İktidara geldiği günden son zamanlara kadar buna ilişkin girişimleri, gelişmeleri şöyle özetlemek mümkün:
Trump’ın iktidara gelir gelmez yaptığı ilk iş, ABD menşeli metalara gümrük uygulayan ülkeleri 13 Şubat’ta imzaladığı bir kararname ile bir karşı gümrük uygulamasıyla “cezalandırmak” istemesi oldu. Bundan iki hafta önce, Şubat başına doğru ise, 12 Mart’ta yürürlüğe giren, küresel çapta tüm çelik ve alüminyum ithalatına yüzde 25 oranında gümrük vergisi konulmasını karar altına aldı.
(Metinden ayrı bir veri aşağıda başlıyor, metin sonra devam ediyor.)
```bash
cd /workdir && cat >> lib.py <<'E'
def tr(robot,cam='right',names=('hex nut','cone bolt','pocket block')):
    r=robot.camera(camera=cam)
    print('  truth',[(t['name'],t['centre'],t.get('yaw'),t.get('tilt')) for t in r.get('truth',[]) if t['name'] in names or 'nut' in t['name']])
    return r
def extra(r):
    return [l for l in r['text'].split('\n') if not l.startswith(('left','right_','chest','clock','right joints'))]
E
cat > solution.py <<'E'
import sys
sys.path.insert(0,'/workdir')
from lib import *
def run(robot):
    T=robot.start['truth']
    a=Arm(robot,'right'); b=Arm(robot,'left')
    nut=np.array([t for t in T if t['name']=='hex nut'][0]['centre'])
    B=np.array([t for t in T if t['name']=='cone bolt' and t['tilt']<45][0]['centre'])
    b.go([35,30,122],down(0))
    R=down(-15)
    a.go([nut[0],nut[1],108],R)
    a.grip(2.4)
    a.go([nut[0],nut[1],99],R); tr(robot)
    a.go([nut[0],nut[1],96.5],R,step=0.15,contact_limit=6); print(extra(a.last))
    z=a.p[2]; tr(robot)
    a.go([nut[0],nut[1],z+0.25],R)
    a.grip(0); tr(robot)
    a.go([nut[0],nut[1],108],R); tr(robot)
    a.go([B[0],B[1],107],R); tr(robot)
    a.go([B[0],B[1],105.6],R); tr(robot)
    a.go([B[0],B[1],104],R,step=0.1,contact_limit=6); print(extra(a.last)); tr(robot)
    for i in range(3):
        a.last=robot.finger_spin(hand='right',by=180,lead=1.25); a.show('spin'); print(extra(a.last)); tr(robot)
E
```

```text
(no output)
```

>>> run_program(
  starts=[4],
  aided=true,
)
Bu uygulamalara Avrupa Birliği (AB) ölçülü bir biçimde 1 Nisan’dan itibaren geçerli olmak üzere ABD menşeli jean, viski ve motosikletlere konan gümrüklerle karşılık verdi. ABD’nin buna cevabı ise AB’den şarap, şampanya ve diğer alkollü ürünlere yüzde 200’lere varan gümrük koyma tehdidi oldu. Eskiden beri ABD ve AB arasındaki ticaret savaşlarına konu olan diğer önemli bir nokta da, AB’de ABD’den gelen taşıtlara uygulanan toplam yüzde 27’lik gümrük oranlarının şimdi de ABD’de Avrupa’dan gelen taşıtlara uygulanmasının düşünülmesi. Bu ve benzeri tedbirler ülkeler bazında ele alınacak olursa:
Alüminyum ve çeliğe ilişkin olarak ABD tarafından konulan “özel” gümrükler özellikle Kanada, Meksika ve AB ülkelerinin yanı sıra buralarda firma temsilcilikleri bulunan ve ABD ile herhangi bir serbest ticaret anlaşması olmayan ülkeleri, mesela İsviçre’yi de ilgilendiriyor.
Bu arada ABD’nin Danimarka’ya karşı, Grönland nedeniyle yapılan “gümrük duvarlarını yükseltme“ tehdidi de var. Aynı tehdit, kanalı geri almak hususunda Panama için de söz konusu…
Latin Amerika’da ABD’nin en sıkı müttefiklerinden biri olan Kolombiya’nın ABD’den geri gönderilen kaçak göçmenleri kabul etmemesiyle keskinleşen kriz, Trump’ın bu ülkeyi, buradan gelen metaları önce yüzde 25, sonra da yüzde 50 gümrükle “cezalandırmak” istemesiyle zirve yaptı. Teknik olarak böyle bir şeyin, her iki ülke arasında serbest ticaret anlaşması olması nedeniyle mümkün olup olmaması bir yana, Trump’ın bu baskısı söz konusu ülkede etkisini gösterdi: Kolombiya’nın, ülkeye Amerikan askerî uçakları ile geri getirilen göçmenleri kabul etmesiyle sözü edilen ekonomik yaptırımlar uygulamaya konmadı.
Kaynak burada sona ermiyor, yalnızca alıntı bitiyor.